Study finds cattle grazing has little long-term impact
RENO - Livestock grazing
advocates may have new ammunition in the dispute over the long-terms effects of
livestock grazing.
An article in the Journal of Rangeland Management
released this week documents a comprehensive research project that looked for
differences between grazed and ungrazed rangelands in Nevada.
According to Bob
Conrad, director of marketing communications for the University of Nevada,
Reno, College of Agriculture, Biotechnology and Natural Resources, the study
found few differences among plant populations on grazed land when compared to
land with no grazing.
"Advocates for the removal of livestock often do
not provide scientific evidence of long-term damage from properly managed
livestock grazing," said Barry Perryman, assistant professor of animal
biotechnology at UNR and co-author of the study, called "Vegetation Change
After 65 Years."
"On the other hand, livestock grazing supporters have
little documented evidence of grazing having any beneficial effect on the
land," he said.
A University of Nevada research team, however, sought to
look at grazing from a scientific perspective. The team looked to history for
data.
In 1934, the Taylor Grazing Act established grazing controls on
public land. At that time, the U.S. Forest Service, working with the University
of Nevada's Agricultural Experiment Station and the Taylor Grazing Service,
wanted to be able to measure the recovery rates from prior grazing
practices.
In order to compare grazed rangelands with rangelands that
had been ungrazed, 28 exclosure sites - four-acre parcels enclosed by barbed
wire to keep out livestock - were built at that time.
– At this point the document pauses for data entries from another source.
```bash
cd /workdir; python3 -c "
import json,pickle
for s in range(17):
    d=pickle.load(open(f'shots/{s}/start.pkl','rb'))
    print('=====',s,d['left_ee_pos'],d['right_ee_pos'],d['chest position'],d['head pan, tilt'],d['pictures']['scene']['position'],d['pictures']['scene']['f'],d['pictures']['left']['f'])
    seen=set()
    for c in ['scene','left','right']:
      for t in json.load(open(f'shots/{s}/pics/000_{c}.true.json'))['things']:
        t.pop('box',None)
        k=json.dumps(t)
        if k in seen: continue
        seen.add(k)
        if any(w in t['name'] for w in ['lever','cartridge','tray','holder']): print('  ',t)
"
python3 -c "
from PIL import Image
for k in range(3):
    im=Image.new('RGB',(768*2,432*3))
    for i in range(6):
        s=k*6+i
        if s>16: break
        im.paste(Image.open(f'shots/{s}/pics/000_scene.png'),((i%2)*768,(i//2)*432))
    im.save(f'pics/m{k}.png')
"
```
Today, 16 of those sites
remain intact and provided the basis for the study.
"There have been a
lot of exclosure-type studies," Perryman said. "But this is one of the longest,
if not the longest, study of its kind."
To determine what effects the
grazing of large ungulates - cattle and sheep, for example - have had on such
things as the amount and variety of vegetation, the research team conducted
from 2001 to 2002 a meticulous examination of the ecologies both inside and
outside the exclosures.
The researchers then subjected their findings to
a thorough statistical analysis, according to Conrad.
After analyzing
the data, the researchers concluded that "light-to-moderate grazing in the
Great Basin certainly has no ill effects on the ecosystem."
What few
differences exist between grazed and ungrazed rangelands are minor and "can
even be somewhat beneficial," Perryman said.
One such benefit is that
within the exclosures there is more vegetative ground cover, while outside
there are more plants as well as a greater variety of plants.
The study
specifically addresses the view that rangelands are irreparably damaged by
domestic grazing in the Great Basin and should subsequently be off-limits to
livestock.
Perryman said the study has the potential to help resolve the
sometimes bitter debate between ranchers who have a legal right to graze
livestock and those who believe that grazing does harm.
"From an
ecological standpoint we can argue that if we remove the grazing infrastructure
from public rangelands, we would see some adverse consequences," he said. "We'd
see less variety and too much ground cover, for example, as well as more
cheatgrass and the potential for more range fires."
Cheatgrass is a
highly flammable invasive weed. In areas dominated by cheatgrass, fires that
historically occurred once every 50 to100 years are now occurring every two to
five years, according to the researchers.
The exclosures appear to
contain more cheatgrass than the grazed areas, Perryman said.
Graduate
student Danielle Courtois, now with the U.S. Bureau of Land Management in New
Mexico, was the lead author of the study. Animal biotechnology Associate
Professor Hussein Hussein of Nevada is also a co-author.